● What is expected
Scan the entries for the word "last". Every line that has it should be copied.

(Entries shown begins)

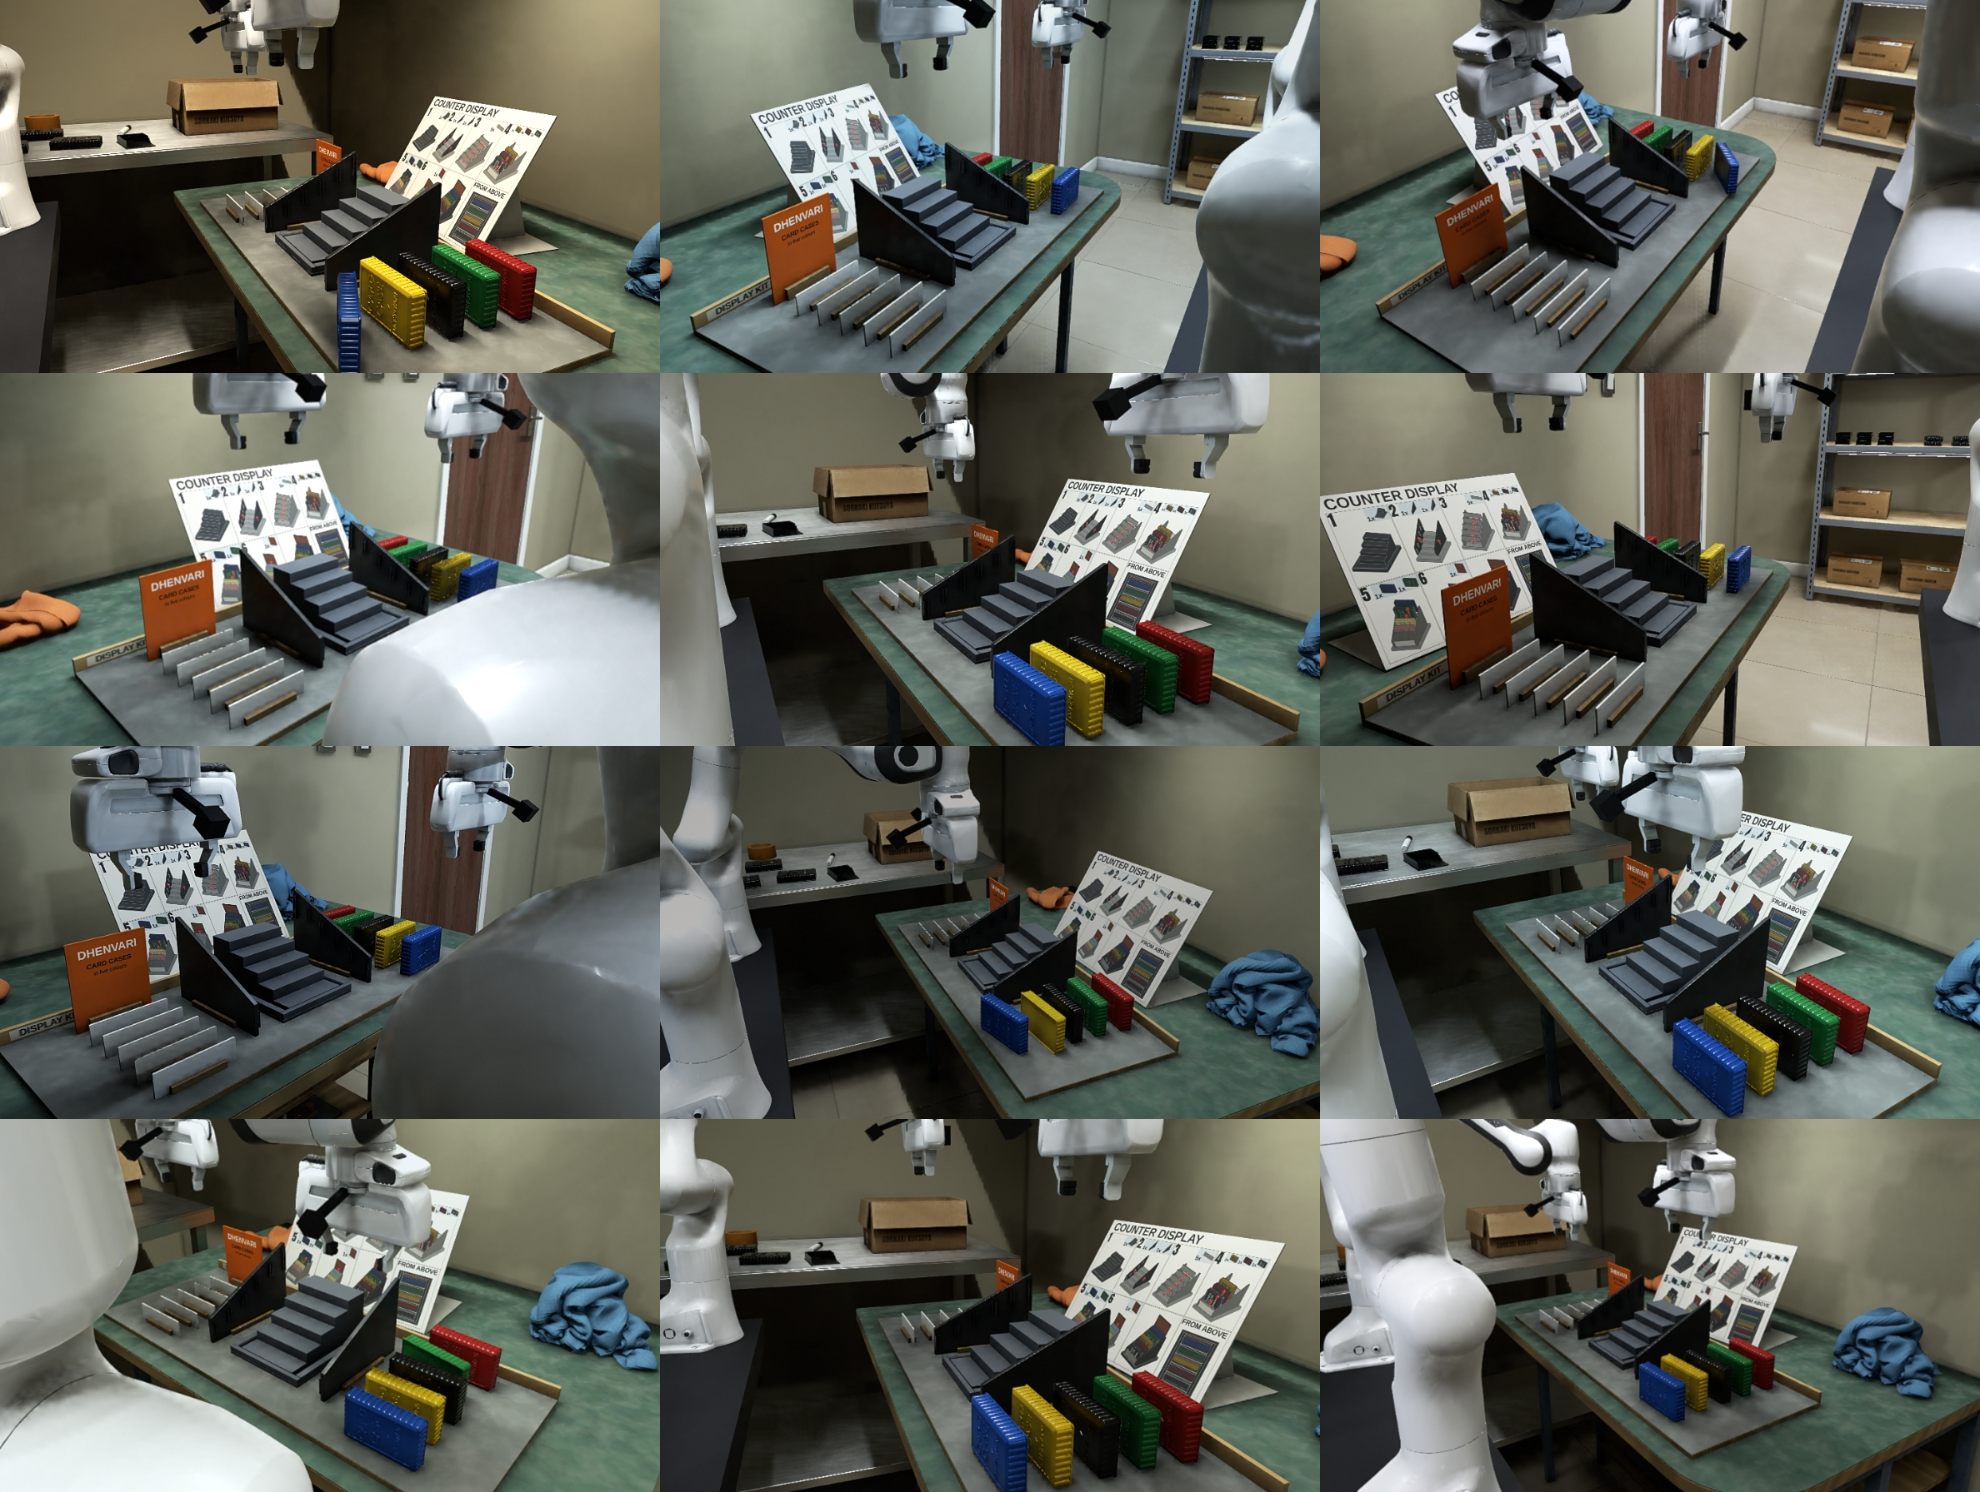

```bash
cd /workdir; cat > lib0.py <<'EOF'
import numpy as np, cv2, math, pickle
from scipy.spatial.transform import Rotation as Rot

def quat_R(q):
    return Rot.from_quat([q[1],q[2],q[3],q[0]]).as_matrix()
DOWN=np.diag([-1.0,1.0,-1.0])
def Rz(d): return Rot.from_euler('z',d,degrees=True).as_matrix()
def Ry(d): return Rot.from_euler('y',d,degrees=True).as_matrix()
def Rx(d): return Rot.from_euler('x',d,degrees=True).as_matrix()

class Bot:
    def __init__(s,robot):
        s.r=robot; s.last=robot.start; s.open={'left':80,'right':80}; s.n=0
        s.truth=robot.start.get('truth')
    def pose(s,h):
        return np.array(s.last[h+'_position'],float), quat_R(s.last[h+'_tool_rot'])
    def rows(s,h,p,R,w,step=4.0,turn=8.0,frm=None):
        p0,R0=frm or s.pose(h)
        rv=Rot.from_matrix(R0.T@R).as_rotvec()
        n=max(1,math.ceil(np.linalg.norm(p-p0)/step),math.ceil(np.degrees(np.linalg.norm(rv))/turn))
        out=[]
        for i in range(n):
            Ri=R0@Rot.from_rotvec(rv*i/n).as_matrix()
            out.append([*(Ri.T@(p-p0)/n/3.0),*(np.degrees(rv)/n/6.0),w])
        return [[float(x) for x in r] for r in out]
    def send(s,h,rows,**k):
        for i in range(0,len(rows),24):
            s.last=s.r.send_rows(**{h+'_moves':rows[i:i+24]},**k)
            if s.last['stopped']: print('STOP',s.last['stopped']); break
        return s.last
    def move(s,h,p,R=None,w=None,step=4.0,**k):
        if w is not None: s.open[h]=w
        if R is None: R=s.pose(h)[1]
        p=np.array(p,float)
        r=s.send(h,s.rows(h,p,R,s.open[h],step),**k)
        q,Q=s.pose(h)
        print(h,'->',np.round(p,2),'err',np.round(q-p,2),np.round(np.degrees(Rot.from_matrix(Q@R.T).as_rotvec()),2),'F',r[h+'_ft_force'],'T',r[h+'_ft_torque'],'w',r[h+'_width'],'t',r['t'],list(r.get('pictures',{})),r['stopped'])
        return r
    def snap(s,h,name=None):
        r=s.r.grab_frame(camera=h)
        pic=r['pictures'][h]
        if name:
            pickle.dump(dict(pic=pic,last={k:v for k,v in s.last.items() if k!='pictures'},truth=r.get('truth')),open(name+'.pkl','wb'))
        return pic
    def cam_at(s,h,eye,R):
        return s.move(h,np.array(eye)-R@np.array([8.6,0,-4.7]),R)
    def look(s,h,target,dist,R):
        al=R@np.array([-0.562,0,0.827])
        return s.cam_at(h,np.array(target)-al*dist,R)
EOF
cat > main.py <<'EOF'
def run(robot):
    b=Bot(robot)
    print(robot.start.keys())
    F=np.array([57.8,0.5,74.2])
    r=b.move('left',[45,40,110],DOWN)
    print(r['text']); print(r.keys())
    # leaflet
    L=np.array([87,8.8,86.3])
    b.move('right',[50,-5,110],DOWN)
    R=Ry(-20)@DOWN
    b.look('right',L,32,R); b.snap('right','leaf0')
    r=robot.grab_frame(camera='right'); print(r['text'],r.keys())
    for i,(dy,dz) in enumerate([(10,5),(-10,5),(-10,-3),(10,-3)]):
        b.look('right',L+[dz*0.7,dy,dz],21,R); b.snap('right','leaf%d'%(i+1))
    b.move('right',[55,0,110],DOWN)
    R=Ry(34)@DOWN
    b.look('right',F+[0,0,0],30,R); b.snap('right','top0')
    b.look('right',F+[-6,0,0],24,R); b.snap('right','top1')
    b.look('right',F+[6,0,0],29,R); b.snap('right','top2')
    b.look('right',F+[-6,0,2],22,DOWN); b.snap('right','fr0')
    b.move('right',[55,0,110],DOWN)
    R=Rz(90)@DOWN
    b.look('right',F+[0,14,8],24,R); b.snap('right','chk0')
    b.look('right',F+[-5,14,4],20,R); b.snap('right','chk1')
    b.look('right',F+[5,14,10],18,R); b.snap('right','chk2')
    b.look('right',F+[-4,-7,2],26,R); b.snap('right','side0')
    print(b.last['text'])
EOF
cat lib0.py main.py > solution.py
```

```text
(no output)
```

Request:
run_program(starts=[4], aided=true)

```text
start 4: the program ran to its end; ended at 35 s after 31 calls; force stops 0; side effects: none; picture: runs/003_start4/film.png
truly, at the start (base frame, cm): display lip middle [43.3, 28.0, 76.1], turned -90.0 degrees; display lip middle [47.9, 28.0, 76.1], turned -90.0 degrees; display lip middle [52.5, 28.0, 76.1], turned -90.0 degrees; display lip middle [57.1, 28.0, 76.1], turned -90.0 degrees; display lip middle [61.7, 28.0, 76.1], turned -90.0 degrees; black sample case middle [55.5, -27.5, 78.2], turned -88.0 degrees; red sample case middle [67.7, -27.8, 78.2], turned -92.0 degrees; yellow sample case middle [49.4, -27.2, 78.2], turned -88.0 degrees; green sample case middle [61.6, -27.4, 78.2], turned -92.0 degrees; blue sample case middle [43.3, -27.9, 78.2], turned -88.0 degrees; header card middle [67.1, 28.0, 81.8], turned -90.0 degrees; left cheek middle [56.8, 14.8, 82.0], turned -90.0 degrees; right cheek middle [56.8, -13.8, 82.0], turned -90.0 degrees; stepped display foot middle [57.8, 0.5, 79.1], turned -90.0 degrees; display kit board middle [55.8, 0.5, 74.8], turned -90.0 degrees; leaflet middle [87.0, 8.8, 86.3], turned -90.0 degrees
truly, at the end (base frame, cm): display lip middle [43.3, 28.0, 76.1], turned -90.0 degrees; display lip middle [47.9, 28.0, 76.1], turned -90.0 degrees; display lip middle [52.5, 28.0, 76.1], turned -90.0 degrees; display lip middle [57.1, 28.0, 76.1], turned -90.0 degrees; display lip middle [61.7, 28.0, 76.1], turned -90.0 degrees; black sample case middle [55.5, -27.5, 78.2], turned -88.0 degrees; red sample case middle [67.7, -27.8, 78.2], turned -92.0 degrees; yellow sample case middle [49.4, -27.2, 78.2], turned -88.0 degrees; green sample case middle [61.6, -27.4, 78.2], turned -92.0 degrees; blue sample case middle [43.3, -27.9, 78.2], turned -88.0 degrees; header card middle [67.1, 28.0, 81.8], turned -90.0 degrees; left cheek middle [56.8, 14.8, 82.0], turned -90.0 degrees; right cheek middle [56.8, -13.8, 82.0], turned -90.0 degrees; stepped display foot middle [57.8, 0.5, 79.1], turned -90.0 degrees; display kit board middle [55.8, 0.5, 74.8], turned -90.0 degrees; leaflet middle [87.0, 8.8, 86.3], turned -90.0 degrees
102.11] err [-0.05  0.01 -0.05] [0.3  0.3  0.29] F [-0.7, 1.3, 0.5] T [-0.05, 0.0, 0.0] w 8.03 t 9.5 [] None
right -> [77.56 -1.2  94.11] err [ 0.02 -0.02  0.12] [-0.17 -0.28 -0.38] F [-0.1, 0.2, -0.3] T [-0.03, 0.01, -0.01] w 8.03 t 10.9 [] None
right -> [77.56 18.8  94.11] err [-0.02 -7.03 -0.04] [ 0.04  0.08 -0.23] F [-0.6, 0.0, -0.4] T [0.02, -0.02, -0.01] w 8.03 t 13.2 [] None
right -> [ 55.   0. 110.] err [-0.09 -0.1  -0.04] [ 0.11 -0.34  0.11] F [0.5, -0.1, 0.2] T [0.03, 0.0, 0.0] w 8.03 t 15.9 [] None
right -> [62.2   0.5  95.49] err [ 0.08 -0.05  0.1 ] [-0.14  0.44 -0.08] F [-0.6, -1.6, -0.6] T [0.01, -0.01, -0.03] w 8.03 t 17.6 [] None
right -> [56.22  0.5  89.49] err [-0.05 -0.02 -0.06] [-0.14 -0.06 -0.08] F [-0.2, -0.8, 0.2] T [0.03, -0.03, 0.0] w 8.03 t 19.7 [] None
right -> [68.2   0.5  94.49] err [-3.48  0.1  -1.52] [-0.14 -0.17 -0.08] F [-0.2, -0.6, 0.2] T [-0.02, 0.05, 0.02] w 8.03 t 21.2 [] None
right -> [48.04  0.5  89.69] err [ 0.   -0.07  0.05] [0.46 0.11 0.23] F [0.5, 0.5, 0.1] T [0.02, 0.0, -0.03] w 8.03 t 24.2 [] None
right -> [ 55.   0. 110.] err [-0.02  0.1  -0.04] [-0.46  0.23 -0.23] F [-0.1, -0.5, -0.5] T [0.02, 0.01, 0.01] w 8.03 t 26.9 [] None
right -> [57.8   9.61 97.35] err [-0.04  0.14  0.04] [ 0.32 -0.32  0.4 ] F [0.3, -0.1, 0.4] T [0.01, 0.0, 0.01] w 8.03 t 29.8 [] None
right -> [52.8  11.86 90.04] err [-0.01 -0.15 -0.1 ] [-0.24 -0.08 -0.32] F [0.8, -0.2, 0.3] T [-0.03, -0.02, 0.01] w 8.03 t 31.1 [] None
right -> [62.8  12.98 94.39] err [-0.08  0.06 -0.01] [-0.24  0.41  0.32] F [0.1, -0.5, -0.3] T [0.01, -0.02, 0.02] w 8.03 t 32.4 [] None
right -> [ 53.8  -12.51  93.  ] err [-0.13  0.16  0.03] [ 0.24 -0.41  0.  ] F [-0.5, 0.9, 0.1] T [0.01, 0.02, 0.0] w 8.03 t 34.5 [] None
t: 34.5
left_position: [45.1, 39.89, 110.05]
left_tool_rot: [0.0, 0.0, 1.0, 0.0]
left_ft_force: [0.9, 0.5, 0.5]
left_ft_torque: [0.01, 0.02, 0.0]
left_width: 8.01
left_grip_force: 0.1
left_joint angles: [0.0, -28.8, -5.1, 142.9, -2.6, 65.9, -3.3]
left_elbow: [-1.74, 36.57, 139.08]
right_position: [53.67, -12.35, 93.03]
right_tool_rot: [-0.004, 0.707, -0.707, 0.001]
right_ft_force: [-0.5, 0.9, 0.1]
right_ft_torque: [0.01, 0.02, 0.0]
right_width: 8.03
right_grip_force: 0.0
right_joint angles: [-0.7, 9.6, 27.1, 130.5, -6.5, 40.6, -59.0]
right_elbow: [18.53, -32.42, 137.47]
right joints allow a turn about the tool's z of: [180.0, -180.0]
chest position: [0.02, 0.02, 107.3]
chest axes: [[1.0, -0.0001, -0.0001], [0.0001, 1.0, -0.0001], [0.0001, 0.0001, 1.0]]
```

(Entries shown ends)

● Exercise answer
        s.r=robot; s.last=robot.start; s.open={'left':80,'right':80}; s.n=0
        return np.array(s.last[h+'_position'],float), quat_R(s.last[h+'_tool_rot'])
            s.last=s.r.send_rows(**{h+'_moves':rows[i:i+24]},**k)
            if s.last['stopped']: print('STOP',s.last['stopped']); break
        return s.last
            pickle.dump(dict(pic=pic,last={k:v for k,v in s.last.items() if k!='pictures'},truth=r.get('truth')),open(name+'.pkl','wb'))
    print(b.last['text'])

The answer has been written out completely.